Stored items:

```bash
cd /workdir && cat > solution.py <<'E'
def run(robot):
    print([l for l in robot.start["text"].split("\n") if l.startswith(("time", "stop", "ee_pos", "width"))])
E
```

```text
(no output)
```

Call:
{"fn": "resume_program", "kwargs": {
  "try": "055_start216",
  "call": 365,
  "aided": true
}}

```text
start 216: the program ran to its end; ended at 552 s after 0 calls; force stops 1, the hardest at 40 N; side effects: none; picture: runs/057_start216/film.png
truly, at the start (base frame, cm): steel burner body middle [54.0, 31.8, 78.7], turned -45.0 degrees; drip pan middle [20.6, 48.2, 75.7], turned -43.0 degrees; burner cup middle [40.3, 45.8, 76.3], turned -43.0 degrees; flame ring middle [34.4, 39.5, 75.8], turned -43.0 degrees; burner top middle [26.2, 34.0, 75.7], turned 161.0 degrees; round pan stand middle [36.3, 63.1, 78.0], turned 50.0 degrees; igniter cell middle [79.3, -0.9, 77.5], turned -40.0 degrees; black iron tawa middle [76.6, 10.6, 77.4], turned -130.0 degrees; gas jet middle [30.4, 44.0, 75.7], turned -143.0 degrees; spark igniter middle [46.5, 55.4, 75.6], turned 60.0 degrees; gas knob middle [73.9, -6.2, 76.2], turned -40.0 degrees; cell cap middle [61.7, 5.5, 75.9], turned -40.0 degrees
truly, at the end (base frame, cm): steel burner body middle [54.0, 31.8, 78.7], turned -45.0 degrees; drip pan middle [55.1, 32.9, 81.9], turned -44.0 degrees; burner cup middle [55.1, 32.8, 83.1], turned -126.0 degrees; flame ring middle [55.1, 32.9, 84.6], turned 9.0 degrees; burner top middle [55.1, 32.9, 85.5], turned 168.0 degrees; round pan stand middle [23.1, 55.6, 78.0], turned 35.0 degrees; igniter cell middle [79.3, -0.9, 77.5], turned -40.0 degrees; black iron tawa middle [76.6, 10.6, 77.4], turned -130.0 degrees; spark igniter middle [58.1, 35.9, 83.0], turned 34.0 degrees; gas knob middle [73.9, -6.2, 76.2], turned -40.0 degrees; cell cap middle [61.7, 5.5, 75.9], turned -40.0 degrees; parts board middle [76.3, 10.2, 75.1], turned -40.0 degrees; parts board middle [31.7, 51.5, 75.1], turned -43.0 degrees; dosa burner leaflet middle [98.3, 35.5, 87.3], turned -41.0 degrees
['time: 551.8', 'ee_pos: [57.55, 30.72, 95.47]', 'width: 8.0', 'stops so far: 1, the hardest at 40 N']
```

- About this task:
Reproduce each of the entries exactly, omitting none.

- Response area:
```bash
cd /workdir && cat > solution.py <<'E'
def run(robot):
    print([l for l in robot.start["text"].split("\n") if l.startswith(("time", "stop", "ee_pos", "width"))])
E
```

```text
(no output)
```

Call:
{"fn": "resume_program", "kwargs": {
  "try": "055_start216",
  "call": 365,
  "aided": true
}}

```text
start 216: the program ran to its end; ended at 552 s after 0 calls; force stops 1, the hardest at 40 N; side effects: none; picture: runs/057_start216/film.png
truly, at the start (base frame, cm): steel burner body middle [54.0, 31.8, 78.7], turned -45.0 degrees; drip pan middle [20.6, 48.2, 75.7], turned -43.0 degrees; burner cup middle [40.3, 45.8, 76.3], turned -43.0 degrees; flame ring middle [34.4, 39.5, 75.8], turned -43.0 degrees; burner top middle [26.2, 34.0, 75.7], turned 161.0 degrees; round pan stand middle [36.3, 63.1, 78.0], turned 50.0 degrees; igniter cell middle [79.3, -0.9, 77.5], turned -40.0 degrees; black iron tawa middle [76.6, 10.6, 77.4], turned -130.0 degrees; gas jet middle [30.4, 44.0, 75.7], turned -143.0 degrees; spark igniter middle [46.5, 55.4, 75.6], turned 60.0 degrees; gas knob middle [73.9, -6.2, 76.2], turned -40.0 degrees; cell cap middle [61.7, 5.5, 75.9], turned -40.0 degrees
truly, at the end (base frame, cm): steel burner body middle [54.0, 31.8, 78.7], turned -45.0 degrees; drip pan middle [55.1, 32.9, 81.9], turned -44.0 degrees; burner cup middle [55.1, 32.8, 83.1], turned -126.0 degrees; flame ring middle [55.1, 32.9, 84.6], turned 9.0 degrees; burner top middle [55.1, 32.9, 85.5], turned 168.0 degrees; round pan stand middle [23.1, 55.6, 78.0], turned 35.0 degrees; igniter cell middle [79.3, -0.9, 77.5], turned -40.0 degrees; black iron tawa middle [76.6, 10.6, 77.4], turned -130.0 degrees; spark igniter middle [58.1, 35.9, 83.0], turned 34.0 degrees; gas knob middle [73.9, -6.2, 76.2], turned -40.0 degrees; cell cap middle [61.7, 5.5, 75.9], turned -40.0 degrees; parts board middle [76.3, 10.2, 75.1], turned -40.0 degrees; parts board middle [31.7, 51.5, 75.1], turned -43.0 degrees; dosa burner leaflet middle [98.3, 35.5, 87.3], turned -41.0 degrees
['time: 551.8', 'ee_pos: [57.55, 30.72, 95.47]', 'width: 8.0', 'stops so far: 1, the hardest at 40 N']
```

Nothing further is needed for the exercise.